Son dönemde artık teknolojiyi hızlandırmak değil tek derdimiz. İnsanla ve doğayla uyumlu bir hız dengesi kurmamız gerekiyor. Teknolojiye sınırlarını biz öğretmeli onu dengelemeli, doğaya ve evrime barışık hale getirmeliyiz.
Tarihteki işgallerin birçoğunda mazeret özgürlüktü. Yeni bir kıtayı keşfeden denizciler maceracı bir arayışın sonunda vardılar oraya.
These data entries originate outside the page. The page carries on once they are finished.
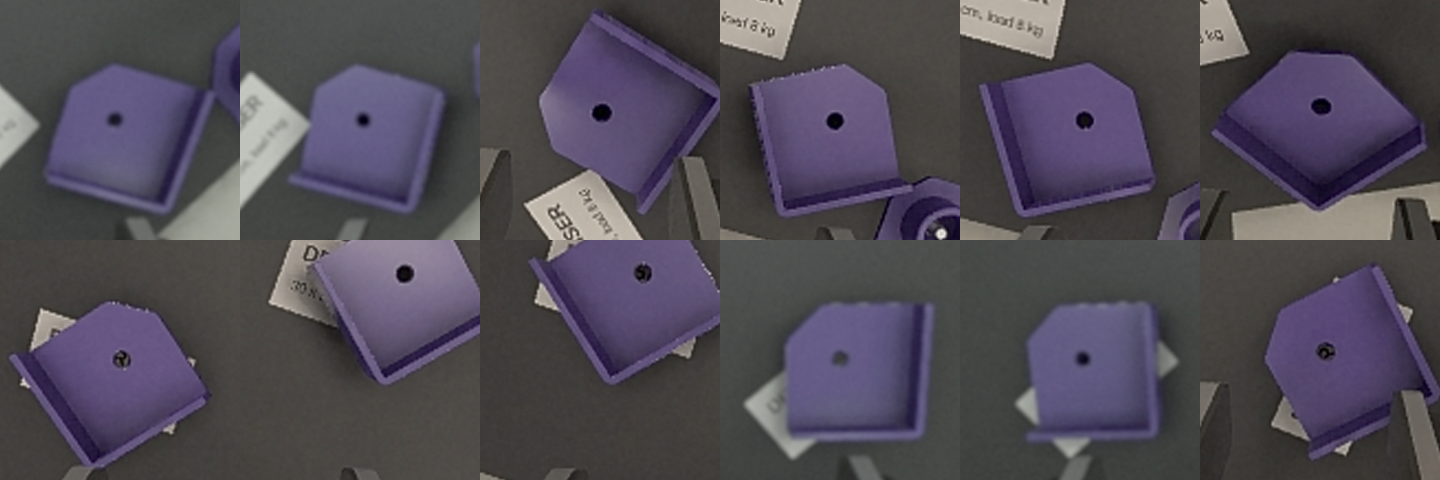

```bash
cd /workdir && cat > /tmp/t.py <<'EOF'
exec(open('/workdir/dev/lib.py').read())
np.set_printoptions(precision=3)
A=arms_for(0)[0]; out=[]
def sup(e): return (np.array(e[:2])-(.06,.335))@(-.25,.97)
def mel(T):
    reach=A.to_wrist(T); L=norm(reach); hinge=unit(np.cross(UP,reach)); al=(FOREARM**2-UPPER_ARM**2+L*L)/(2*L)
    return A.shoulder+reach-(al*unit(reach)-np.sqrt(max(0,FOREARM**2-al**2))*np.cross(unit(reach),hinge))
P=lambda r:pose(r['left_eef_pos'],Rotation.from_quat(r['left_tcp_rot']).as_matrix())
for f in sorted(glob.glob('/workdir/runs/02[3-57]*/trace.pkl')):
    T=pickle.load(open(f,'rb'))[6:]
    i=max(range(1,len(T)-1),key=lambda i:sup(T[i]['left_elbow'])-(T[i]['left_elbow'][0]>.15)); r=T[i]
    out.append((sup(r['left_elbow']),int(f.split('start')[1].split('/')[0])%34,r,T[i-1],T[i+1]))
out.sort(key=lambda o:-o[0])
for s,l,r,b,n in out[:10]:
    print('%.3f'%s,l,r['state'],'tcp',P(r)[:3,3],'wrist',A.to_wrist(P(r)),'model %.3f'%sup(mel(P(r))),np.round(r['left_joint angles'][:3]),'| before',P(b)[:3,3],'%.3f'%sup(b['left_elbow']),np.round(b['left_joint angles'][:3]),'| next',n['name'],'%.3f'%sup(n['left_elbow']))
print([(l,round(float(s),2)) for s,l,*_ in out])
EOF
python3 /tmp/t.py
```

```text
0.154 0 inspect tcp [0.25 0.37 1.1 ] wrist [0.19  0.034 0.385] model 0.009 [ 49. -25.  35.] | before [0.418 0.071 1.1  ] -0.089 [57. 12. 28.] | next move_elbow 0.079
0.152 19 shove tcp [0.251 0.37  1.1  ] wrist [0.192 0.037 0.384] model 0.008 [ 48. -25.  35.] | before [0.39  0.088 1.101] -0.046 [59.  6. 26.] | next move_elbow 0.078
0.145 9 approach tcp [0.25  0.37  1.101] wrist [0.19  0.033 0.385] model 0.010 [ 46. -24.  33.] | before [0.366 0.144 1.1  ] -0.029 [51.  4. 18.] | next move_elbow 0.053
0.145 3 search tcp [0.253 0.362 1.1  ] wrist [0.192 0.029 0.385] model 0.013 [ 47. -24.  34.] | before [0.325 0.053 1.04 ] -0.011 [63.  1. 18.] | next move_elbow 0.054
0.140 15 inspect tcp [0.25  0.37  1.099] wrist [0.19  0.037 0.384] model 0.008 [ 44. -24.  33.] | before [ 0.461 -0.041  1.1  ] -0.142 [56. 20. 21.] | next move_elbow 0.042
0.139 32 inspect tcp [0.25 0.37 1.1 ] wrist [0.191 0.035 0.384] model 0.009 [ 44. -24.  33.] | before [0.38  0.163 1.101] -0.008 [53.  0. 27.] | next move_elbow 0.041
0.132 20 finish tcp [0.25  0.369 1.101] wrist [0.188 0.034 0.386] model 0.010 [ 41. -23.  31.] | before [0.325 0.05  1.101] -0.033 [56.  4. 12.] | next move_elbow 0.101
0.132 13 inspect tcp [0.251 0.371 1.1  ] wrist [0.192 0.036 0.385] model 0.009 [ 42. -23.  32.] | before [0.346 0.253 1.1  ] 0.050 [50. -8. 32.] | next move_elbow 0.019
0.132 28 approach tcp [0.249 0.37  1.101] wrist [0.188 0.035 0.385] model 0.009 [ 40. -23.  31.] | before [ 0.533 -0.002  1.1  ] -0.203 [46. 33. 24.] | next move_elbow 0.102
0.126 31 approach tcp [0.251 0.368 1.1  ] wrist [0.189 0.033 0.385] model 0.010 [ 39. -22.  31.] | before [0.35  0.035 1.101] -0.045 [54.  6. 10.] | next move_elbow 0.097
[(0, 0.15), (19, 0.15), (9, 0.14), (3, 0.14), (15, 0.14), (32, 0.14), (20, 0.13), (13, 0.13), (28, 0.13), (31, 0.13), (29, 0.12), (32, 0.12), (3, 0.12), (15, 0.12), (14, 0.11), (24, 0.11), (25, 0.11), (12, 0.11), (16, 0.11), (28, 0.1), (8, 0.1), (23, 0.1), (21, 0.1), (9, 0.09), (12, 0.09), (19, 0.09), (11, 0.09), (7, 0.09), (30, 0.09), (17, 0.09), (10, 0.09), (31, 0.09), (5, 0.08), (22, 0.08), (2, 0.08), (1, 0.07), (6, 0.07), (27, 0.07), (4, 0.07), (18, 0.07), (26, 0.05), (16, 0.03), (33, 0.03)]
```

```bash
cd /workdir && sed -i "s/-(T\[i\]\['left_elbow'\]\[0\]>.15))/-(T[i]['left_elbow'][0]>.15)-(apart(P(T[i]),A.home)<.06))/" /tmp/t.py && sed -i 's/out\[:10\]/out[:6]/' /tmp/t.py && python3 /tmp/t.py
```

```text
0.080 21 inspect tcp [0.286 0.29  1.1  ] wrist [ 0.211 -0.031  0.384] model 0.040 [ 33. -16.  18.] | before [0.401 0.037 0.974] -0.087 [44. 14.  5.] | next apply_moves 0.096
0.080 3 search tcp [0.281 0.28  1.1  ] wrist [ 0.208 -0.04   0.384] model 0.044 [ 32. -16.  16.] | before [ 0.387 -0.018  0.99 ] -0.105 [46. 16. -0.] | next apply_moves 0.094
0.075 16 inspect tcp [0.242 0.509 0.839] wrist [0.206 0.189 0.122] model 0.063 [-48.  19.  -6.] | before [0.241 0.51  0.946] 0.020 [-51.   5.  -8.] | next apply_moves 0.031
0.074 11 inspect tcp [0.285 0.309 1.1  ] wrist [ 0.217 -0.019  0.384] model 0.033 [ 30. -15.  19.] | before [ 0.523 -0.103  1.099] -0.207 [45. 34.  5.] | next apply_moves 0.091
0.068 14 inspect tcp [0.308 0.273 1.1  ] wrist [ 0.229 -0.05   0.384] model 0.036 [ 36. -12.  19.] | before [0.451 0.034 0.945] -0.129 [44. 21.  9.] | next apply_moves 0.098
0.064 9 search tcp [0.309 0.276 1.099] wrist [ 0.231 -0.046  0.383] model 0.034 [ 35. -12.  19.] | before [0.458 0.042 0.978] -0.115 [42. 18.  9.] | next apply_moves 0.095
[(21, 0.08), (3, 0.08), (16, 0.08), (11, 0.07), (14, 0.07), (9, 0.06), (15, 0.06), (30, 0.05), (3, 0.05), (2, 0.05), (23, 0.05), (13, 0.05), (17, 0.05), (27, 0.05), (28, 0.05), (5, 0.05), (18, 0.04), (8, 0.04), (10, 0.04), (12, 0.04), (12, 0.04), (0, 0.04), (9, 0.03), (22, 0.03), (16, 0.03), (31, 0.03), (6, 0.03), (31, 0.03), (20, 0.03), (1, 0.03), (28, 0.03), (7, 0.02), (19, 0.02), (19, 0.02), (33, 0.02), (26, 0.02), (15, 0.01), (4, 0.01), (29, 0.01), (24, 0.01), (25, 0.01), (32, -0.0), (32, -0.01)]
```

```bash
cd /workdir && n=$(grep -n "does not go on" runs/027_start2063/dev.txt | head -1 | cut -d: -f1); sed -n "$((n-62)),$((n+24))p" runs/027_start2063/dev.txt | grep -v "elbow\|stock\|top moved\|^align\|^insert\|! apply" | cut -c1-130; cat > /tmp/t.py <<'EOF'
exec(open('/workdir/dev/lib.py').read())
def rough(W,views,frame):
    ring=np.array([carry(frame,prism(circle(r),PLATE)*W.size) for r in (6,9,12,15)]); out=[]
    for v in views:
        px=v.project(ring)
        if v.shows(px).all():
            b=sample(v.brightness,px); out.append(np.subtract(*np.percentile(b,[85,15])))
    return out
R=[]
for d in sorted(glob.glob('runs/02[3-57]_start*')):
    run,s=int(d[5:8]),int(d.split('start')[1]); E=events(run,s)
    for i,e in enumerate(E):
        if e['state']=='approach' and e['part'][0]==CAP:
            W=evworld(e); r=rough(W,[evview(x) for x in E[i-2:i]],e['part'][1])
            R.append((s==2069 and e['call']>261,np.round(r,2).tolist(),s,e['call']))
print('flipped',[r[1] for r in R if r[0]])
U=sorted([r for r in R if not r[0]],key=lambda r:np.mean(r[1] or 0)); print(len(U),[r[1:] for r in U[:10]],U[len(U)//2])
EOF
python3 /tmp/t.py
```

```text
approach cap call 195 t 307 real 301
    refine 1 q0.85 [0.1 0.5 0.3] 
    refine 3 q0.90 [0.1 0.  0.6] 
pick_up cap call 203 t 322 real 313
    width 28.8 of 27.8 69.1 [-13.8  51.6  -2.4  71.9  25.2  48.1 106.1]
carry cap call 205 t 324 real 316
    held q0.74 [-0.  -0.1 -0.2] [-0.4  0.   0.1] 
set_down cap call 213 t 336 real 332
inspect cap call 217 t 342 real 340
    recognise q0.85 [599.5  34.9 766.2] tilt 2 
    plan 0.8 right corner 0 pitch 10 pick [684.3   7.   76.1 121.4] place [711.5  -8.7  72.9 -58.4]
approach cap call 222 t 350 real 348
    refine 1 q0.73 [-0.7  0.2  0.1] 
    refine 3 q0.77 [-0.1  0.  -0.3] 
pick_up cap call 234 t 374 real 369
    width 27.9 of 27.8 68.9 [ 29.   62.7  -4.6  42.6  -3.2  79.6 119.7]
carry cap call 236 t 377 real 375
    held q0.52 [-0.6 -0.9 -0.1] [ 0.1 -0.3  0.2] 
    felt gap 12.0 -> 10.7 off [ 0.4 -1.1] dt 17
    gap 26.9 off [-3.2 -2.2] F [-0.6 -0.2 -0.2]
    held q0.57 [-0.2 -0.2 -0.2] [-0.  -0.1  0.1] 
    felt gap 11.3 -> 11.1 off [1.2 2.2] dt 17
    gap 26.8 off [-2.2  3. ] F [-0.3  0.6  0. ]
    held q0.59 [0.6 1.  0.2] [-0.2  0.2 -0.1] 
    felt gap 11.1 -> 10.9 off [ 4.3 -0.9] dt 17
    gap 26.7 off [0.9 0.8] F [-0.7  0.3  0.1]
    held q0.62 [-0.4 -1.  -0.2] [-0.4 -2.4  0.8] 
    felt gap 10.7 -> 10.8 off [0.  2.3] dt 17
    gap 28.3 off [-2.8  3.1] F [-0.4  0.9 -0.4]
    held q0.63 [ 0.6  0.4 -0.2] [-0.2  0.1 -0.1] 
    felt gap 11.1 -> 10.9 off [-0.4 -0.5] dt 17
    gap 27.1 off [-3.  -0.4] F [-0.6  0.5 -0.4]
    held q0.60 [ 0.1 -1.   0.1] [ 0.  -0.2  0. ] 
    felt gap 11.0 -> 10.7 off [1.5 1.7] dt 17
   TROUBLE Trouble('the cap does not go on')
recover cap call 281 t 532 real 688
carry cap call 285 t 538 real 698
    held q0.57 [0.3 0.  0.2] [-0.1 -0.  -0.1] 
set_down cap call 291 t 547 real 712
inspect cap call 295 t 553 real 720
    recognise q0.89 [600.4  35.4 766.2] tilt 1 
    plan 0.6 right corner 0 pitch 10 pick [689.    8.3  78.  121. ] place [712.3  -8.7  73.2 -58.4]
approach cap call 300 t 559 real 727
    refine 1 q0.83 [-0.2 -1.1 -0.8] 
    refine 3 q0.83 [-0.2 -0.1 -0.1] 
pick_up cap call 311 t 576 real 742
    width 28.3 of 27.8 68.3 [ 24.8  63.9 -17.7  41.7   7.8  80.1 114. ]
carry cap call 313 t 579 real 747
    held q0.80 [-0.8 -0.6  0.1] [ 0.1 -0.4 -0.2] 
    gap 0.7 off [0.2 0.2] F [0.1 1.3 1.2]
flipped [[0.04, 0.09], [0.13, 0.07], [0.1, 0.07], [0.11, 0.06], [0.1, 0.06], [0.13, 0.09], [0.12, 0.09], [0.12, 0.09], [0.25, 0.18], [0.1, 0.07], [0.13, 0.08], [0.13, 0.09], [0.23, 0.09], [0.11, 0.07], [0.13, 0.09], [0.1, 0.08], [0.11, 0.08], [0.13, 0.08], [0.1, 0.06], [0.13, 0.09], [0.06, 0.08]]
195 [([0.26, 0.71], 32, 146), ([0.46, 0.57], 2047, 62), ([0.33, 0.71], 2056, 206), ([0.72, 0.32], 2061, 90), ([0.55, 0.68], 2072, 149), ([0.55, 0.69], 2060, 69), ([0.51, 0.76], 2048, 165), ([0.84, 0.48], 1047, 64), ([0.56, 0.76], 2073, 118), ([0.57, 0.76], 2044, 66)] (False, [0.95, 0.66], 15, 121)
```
Çoğu savaşçı ya da işgalci değildi, aksine yeniliğe, umuda inanan bir ruhları vardı. Ne zamanki sınırlarını genişletme iddiasındaki krallar, güçlerini ispatlama hülyasındaki imparatorlar denizcilerin açtığı yolu takip edip yeni keşfedilen kıtaya ayak bastılar; işgal orada başladı.
Oysaki denizciler maceracı bir arayışı, umudu simgeliyor, gelişmiş bir medeniyeti anlatıyordu tanıştığı kıtanın yerli halkına. Hatta kralı, imparatoru temsilen kıtaya ayak basan komutanlar da özgürlük ve bolluk vaat ediyordu en başta. Kıtanın yerleşik sakinlerinin görmediği ürünleri onlara getiriyorlardı gemilerle. Gelin görün ki bu özgürlük vaatleri bir süre sonra yeni toprakların işgaline dönüştü. Yerli halkın elindeki en temel varlıkları kaptırması ve köleleşmesiyle sonuçlandı.
Teknolojinin hayatımıza girişi de benzeri bir özgürlük vaadiyle oldu. İstediğimiz bilgiye her an ulaşabilecek, iletişimdeki gecikmelerin önüne geçebilecek, dilediğimiz yerden teknolojiyi kullanarak işlerimizi görebilecektik. Zaman, hız, verimlilik kazanacaktık. Mobiliteyle mekanlara bağımlılığımız son bulacaktı. Bağlantı hızı bizi hızlandıracaktı. İşlemci gücü, yeni beynimiz olacaktı. Özgürlüğe ve bolluğa kavuşacaktık.
Teknoloji için üretmeye ya da üretilenleri tüketmeye yetişemez olduk
Son 30 yılın teknoloji tarafındaki kanaat önderleri, bir zamanın denizcileri gibi bu maceranın heyecan verici yönlerine inanıp dijital denizlere açıldılar. Dediklerinde ne yalan vardı ne de abartı. Teknoloji bize uzaklara kolayca erişim, hız ve zaman kazandıracaktı. Oldu da hepsi. Ancak kazandığımız zaman bize kalmadı. Tıpkı işgalci imparatorlar gibi, teknolojinin sürüklediği ikincil akınlar işgal etti bu boşa çıkan zamanı. Zamanımız çalındı. Teknoloji için üretmeye ya da üretilenleri tüketmeye yetişemez olduk. Her yerden çalışabilmeyi özgürlük sanırdık, şimdi ise bu her an ve her yerde çalışmak adlı mecburiyete döndü. Çalışma hayatı dur durak bilmez oldu. Bizi tanıyan teknolojilerden fazlasıyla faydalandık ama bedeli bizi kendimizden daha iyi tanıyan teknoloji imparatorlarına teslim olmak oldu. Hız kazandık ama yavaşlamayı kaybettik. Zamanımız, mahremiyetimiz, duraklama hakkımız işgal edilmiş oldu.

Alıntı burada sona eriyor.